Vu sur internet: Eric DELBECQUE – Intelligence économique et souveraineté

Voici un écrit trouvé sur le web et son compte rendu.

La politique ouverte IE (d’Intelligence Economique) sur notre territoire s’améliore légèrement … On ne compte pourtant plus les avertissements et les actions événements autour de la discipline : mais les méthodes ne se modifient guère au-delà du stade tactique. Dans le dictionnaire conceptuel et historique de l’intelligence économique, de la lettre A à la lettre Z, il manque les termes majeurs de la lettre S : souveraineté et stratégie. Voilà donc les enjeux finaux qui nous font défaut : la raison pour laquelle nous sommes tenus de pratiquer l’IE n’est pas présente. Aucun tribunal de l’opinion ne prive d’existence l’IE (Intelligence Economique) au motif qu’elle se confondrait avec la surveillance (ce qui est cela s’entend erroné : elle s’applique dans un cadre constitutionnel). C’est au contraire un symbolique tribunal administratif et politique de la très haute fonction publique et des acteurs politiques qui a souvent débouté les vues stratégiques et a cantonné l’IE à des échanges de vues de spécialistes dont l’accessibilité, il ne faut pas s’en cacher, demeure profondément non-conformiste.

Ces spécialistes s’inscrivent dans un horizon de court terme et des cadres normatifs (généralement celui monté par la Commission européenne ainsi que par les partisans jusqu’au-boutistes du capitalisme financier le plus ferme) qui ont mis sur la touche les buts à 20 ou 50 ans et minimisé les impératifs de souveraineté et d’accroissement de puissance économique en Europe. Ceci ne se réduit pas à leurs convictions individuelles, car ils s’insèrent de ce fait au sein d’un maillage structurel : les dénigrer est inutile.
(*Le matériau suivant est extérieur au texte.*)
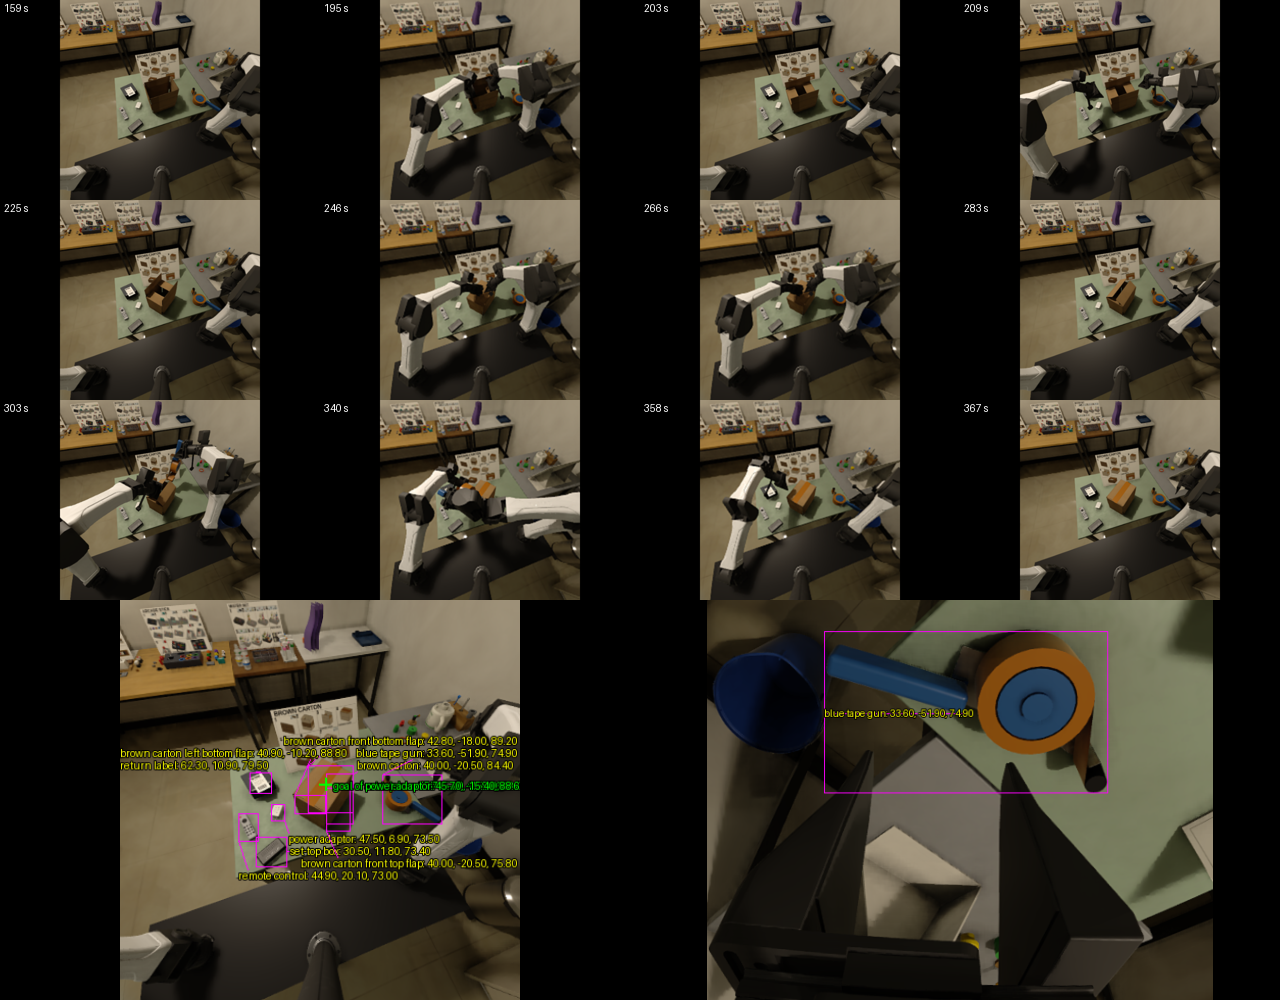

La France (et si on veut voir plus loin l’Union européenne) se détourne du volet économique de l’exigence de souveraineté.

Cela ne veut pas dire que les instruments de celle-ci n’ont pas évolué sur les 30 ans passés, mais de ne pas faire une croix sur « l’ambition » d’indépendance que devrait logiquement poursuivre une nation. Cette dernière fait partie du projet démocratique. De la même manière que les citoyens tiennent à décider de la façon dont ils seront gouvernés, la collectivité nationale doit se doter de moyens de ne pas constater que sa destiné lui est imposée par d’autres (confer Patriotisme économique : un social libéralisme ? EricDelbecque, éditions Uppr).

Ce qui implique en particulier de définir une plan d’influence normative et de bâtir une politique industrielle. Ce qui ne signifie pas de tout miser sur des champions nationaux qui seraient uniquement des groupes du CAC 40. Il est question ouvertement de mettre en valeur nos Petites et Moyennes Entreprises (PME) et d’aider l’émergence de l’économie de demain, notamment dans la sphère du numérique. Incontestablement, la French Tech est un concept à travailler et à déployer. Nous voici en pleine démarche d’intelligence économique agressive et adaptée. Celle-ci ne doit pas se résumer, comme ce fut le cas ces dernières années, à une amélioration des systèmes de protection des sociétés (certainement nécessaire mais évidemment pas suffisante).

L’intelligence économique devrait être davantage considérée comme ce qu’elle représente : une nouvelle méthode de direction des organisations et une méthode pour étendre l’Etat stratège, et non une simple trousse à outils.